Смертен не только писатель, смертен и читатель, и с каждым кончается сознание, вмещавшее произведение. Для произведения, ведущего нормальное печатное существование, это не важно. У него есть суммарный, абстрагированный читатель, представимый, но незнакомый и временем не ограниченный. Другое дело — кустарные читатели ненапечатанного. Десять человек знакомых, и каждый из них невосполнимый носитель произведения. Он конкретен, и с его уходом всякий раз исчезает произведение. Приходится начинать сначала.
Лет пятьдесят тому назад — привычное пробуждение в комнате, где беззвучно стоял темный декабрьский воздух. Мне казалось: это мир меня никуда не зовет. Потом пятьдесят лет проходили своей чередой. Звали меня разные дела и разные люди. Опять в комнате оцепенелый декабрьский свет, и утренние мысли о том, как не хочется делать все, что буду делать — вставать, одеваться, есть, гулять, писать… Но без этого оставалось бы не шевелясь вглядываться, ждать без движения. От действия к действию ведет не потребность, ищущая удовлетворения, а защитный рефлекс, — плохая защита от зажавшей сердце бесцельности.

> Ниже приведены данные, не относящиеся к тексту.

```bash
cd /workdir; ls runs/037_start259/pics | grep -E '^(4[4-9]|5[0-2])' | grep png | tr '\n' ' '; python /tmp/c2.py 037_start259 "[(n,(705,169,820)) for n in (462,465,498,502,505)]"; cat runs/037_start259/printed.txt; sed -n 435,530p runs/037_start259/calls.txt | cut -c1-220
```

Пока есть чувство судьбы, биографически ответственной личности — интеллектуальные задачи требуют решения. Духовная жизнь изнашивается, и нерешенные вопросы перестают беспокоить. Оказывается, можно жить и в особенности умирать с нерешенными вопросами. В молодости мы, к счастью, не знаем об этом.
Зачем же я вот сейчас, в это именно мгновение, держу перо и пишу?
Кроме отношений с богом, все остальное, согласно Паскалю, только отвлечение, развлечение — divertissement[21]. Голое, предназначенное к уничтожению существование и отвлечение от него. Выносимо ли существование в чистом виде? — смотря по тому, как это повернуть. Непостижимый дар жизни; самый факт жизни — удивление и счастье. Другой поворот: страх перед голым, непонятным и смертельным существованием (этот тошнотворный ужас описан Сартром в «La Nausée»).
Отвлечения человеческие располагаются на многих уровнях — от обжорства до философствования. Некоторые отвлекаются на уровне писания, потому что другие уровни для них неадекватны; они не утоляют щемящее, похожее на раскаяние беспокойство о зарытом таланте.